Boursier.com : Scorpa s'est déclaré en cessation de paiement alors que le discours était rassurant jusqu'à présent... Comment en êtes-vous arrivé là?
P-L.A. : Nous avons été victimes des difficultés des banques qui ont eu pour conséquence un retrait de leurs encours auprès de certaines PME. C'est d'autant plus dommageable que nous avions enregistré une croissance soutenue au premier semestre et que nous étions en train de revenir à l'équilibre...
Boursier.com : La décision de votre établissement financier a t-elle été brutale?

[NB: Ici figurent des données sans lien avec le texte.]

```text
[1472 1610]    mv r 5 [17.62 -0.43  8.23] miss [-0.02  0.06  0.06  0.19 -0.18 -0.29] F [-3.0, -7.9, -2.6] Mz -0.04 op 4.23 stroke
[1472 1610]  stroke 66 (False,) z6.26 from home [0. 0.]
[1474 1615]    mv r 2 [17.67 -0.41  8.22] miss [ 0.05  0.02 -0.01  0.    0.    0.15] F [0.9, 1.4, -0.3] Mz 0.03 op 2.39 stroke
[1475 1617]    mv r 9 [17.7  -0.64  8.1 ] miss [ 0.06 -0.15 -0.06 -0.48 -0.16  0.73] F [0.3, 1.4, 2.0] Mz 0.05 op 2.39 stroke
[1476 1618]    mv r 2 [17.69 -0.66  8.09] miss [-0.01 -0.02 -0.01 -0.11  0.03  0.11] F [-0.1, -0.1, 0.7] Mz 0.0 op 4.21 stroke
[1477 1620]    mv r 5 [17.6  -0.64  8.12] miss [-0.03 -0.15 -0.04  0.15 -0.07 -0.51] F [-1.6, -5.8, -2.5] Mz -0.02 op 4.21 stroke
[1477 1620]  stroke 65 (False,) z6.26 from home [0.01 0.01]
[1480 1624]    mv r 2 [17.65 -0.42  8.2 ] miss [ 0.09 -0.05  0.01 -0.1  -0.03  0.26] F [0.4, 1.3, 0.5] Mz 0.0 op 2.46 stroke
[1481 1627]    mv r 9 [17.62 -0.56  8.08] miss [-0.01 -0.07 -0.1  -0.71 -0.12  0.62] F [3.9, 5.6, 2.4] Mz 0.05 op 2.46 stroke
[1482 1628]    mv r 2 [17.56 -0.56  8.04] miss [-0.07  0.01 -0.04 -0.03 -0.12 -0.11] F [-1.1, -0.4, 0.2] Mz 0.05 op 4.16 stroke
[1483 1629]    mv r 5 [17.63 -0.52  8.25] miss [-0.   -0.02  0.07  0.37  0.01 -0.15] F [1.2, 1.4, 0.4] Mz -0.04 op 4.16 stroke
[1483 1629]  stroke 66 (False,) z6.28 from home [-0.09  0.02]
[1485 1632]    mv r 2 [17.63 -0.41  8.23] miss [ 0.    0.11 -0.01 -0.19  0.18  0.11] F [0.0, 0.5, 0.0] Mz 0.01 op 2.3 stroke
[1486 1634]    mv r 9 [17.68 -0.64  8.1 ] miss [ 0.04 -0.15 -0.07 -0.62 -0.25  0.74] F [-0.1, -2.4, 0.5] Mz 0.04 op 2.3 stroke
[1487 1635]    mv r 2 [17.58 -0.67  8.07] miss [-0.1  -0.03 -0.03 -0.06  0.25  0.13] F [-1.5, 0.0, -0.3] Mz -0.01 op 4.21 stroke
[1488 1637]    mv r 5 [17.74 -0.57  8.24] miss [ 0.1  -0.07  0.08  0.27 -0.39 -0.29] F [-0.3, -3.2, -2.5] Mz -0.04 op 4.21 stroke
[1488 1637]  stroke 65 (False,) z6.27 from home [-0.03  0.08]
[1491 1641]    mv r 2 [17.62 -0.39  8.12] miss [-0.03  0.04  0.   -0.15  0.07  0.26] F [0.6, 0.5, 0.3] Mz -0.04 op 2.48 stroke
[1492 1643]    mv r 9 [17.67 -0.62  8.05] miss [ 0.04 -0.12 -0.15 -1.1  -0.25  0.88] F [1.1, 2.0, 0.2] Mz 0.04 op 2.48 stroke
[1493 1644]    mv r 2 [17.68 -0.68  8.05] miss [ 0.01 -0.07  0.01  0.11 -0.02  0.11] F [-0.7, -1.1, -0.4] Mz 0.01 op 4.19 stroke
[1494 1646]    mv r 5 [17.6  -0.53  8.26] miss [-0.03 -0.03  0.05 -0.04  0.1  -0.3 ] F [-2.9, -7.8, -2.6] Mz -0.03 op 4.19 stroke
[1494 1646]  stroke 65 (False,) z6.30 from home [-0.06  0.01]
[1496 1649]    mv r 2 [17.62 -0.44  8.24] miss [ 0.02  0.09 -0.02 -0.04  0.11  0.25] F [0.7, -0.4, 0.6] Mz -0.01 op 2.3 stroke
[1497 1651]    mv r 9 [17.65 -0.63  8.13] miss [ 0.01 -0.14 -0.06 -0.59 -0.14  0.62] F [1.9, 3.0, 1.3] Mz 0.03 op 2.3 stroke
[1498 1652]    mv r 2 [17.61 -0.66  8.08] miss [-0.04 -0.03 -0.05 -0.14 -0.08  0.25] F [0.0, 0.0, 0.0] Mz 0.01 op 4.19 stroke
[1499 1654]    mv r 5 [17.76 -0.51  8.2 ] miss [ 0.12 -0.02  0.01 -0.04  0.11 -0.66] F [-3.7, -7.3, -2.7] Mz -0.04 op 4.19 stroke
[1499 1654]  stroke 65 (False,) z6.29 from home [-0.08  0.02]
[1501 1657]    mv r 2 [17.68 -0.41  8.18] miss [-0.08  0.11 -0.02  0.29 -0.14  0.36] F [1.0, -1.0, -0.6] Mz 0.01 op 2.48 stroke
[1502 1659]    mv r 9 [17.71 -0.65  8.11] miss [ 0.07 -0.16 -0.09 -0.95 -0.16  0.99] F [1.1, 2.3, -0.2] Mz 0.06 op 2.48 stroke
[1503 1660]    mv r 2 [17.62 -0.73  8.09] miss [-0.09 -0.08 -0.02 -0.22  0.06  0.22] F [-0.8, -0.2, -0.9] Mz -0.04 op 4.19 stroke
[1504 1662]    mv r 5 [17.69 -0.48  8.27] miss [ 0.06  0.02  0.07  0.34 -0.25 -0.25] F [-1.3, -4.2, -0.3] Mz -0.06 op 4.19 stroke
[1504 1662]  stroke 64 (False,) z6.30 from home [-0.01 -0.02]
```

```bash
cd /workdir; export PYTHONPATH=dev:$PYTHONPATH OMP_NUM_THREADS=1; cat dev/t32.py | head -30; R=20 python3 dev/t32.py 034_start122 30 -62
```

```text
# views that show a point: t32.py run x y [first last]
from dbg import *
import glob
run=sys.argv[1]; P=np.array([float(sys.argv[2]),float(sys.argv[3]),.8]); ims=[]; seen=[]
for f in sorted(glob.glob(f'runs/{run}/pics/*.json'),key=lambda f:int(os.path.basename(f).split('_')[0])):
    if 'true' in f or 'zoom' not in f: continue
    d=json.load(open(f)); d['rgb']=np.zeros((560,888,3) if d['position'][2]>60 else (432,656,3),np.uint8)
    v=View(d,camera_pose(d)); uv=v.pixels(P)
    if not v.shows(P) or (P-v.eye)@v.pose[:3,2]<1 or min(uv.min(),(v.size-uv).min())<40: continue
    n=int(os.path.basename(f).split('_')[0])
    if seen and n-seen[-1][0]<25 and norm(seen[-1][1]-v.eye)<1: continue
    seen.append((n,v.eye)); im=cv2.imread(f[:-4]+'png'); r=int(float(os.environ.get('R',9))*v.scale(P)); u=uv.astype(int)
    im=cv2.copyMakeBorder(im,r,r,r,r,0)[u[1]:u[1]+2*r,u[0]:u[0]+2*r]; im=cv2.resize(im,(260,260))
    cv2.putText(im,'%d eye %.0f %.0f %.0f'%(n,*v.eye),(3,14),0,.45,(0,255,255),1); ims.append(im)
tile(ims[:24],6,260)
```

P-L.A. : Dès le mois d'août, la banque qui nous assurait 90% des flux nous a fait comprendre qu'elle adoptait une attitude restrictive. Nous avons eu, par la suite, des discussions normales avec nos banquiers pour essayer de trouver une solution... Nous avions fait des propositions qui n'ont pas été retenues. Comment voulez-vous qu'une entreprise qui affiche une progression de chiffre d'affaires de 46% au premier semestre ait une diminution de ses encours bancaire..?
Boursier.com : Vous n'aviez donc rencontré aucun problème commercial..?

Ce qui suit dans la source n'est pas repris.